The maestro is currently running on its own ( the usb cable dangling off my robot its just there to upload new scripts ). The plan is to have an arduino run the IK and send servo positions to the maestro, Im trying to share the load between processing tasks. and for simple situations like "RUN LIKE HELL ROBOT!" there will be routines set aside ont he maestro that can be called up and ran quickly.


The kit im working on has a base price of around $150 - $200 With out the servos. but im making it so almost any servo will fit,  every one has different frame horn setups and not everybody wants to use expensive hitec metal gear servos, Some people may want to shop for some chinese ones on ebay. or just have some sitting around

Ok I'll be interested to know if you manage to run the IK on an arduino, I wonder if it has the processing power to do it in real time.
What servo size are you basing your kit on?
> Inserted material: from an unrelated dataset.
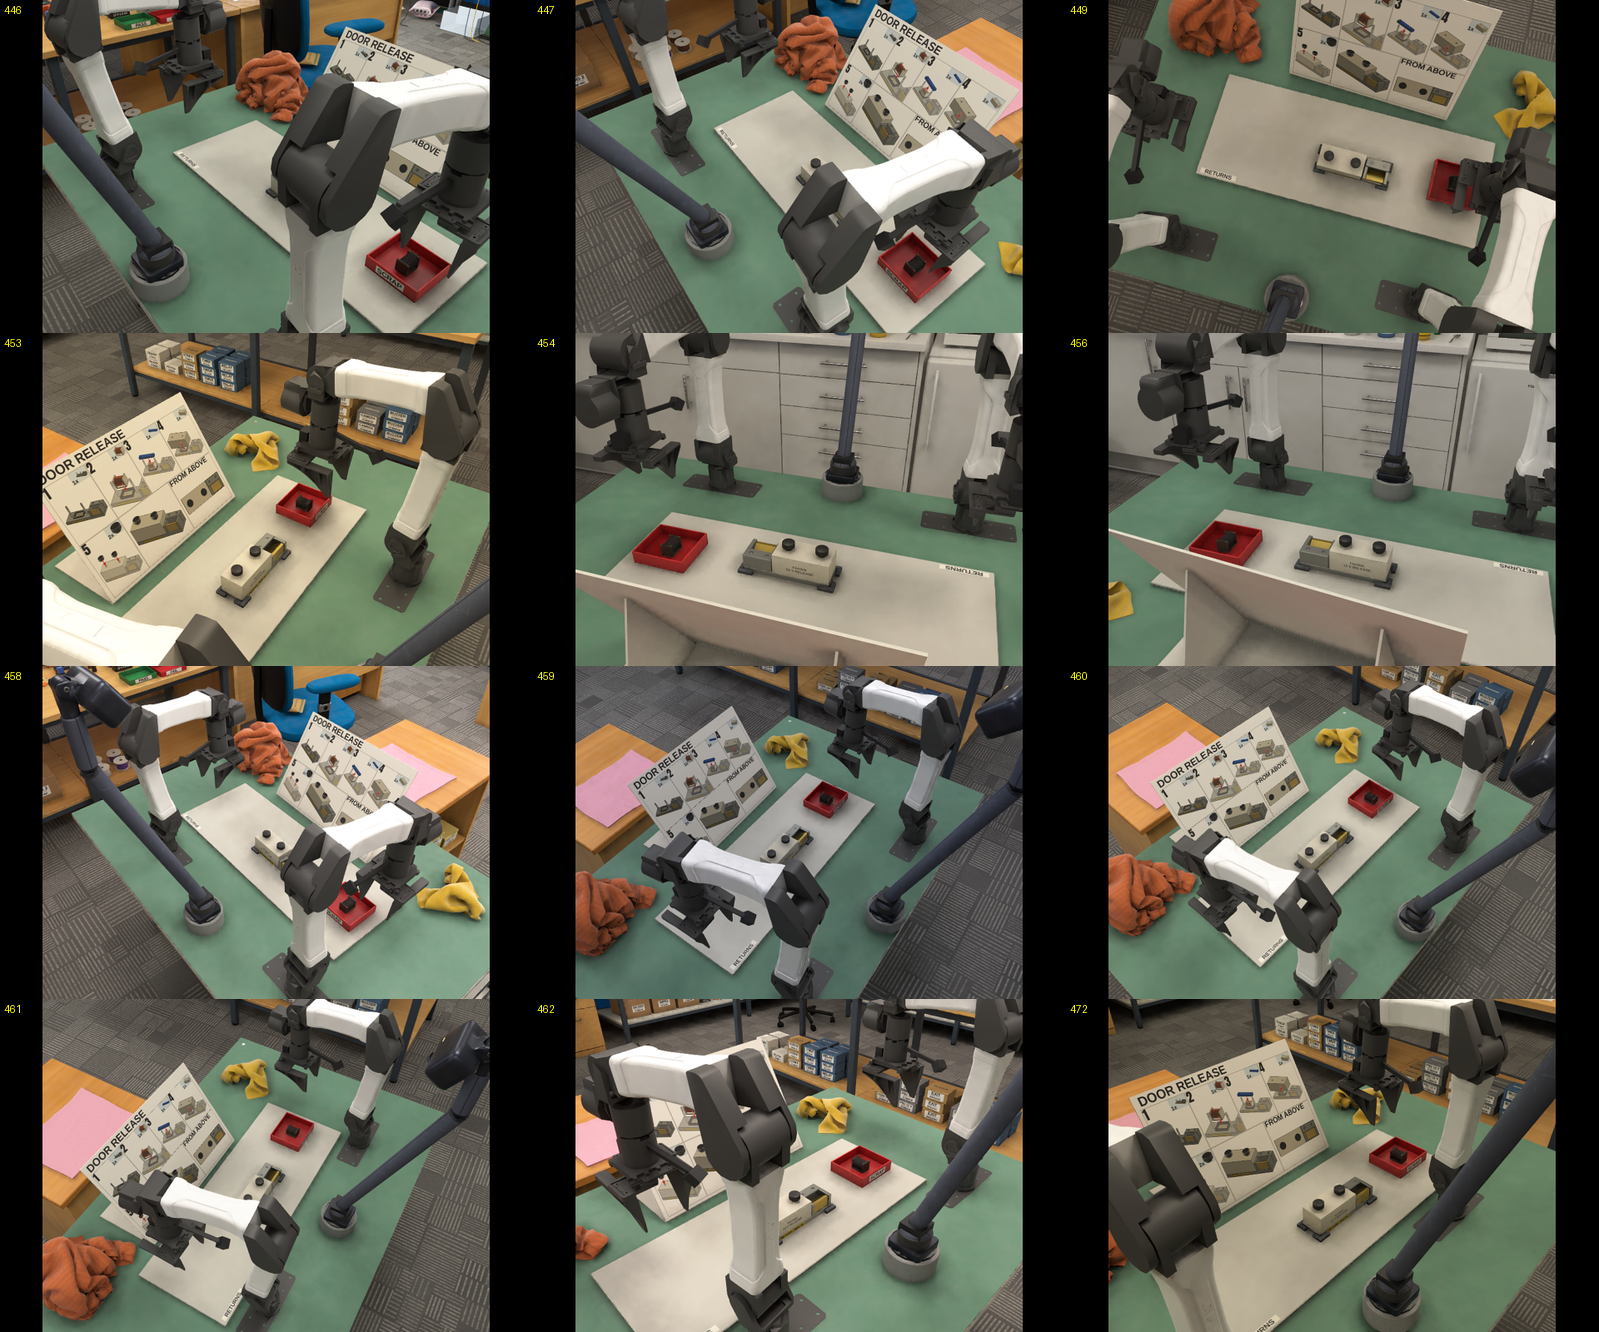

Will it be like a phoenix hexapod or more like a micro bug?

Thanks for making this open source.  This bug looks really great and I love the movements you've put together.  I've recently replaced the plastic gears in my Hitech HS-81 servos with metal ones, using a replacement kit Hitech sells, and I've been very happy with no new breakage (so far).

I'd been looking at the Pololu Maestro for some things I want to build, but haven't gotten into it yet.  I'm curious, what were the shortcomings you found with that controller?

Yes I was considering switching to metal gear servos, but they cost about 10 time the price of the ones I used!

About Pololu maestro, I don't have one myself so I might not be the best one to talk about them. From what we've seen from their website, there are a few reasons why we didn't use it:

  • It's designed around a small 16 bits PIC microcontroller (i'm guessing from the picture, because I couldn't find it anywhere on their site), with 8KB of eeprom available for the user. OpenSCB is designed around a 32 bits AVR microcontroller with 256KB of flash in total (program+user).
  • I believe the main difference is that because their firmware and configuration GUI is closed source, I'm limited to what Pololu offer me, I can't extend it, I can't improve it.
  • We wanted to have RC/PPM input from a RC transmitter, I don't think the maestro can do that.
  • So even if I make the considerable effort of rewriting a custom firmware for the Pololu, I don't think I would be able to implement real time inverse kinematric and rotation matrix as we did for this robot. We would need another board to control the maestro.
  • The next release of OpenSCB, will probably have even more IO, and the possibility to easily plug a bluetooth module, Lego NXT sensors, and AX-12 servos. That's another cool thing about an open source project, people are more easily giving their feedback and we can improve our board.

So for a lot of applications maestro might be a very good board, but when you need more complex control, I believe you need a better board. It really depends what you are trying to do.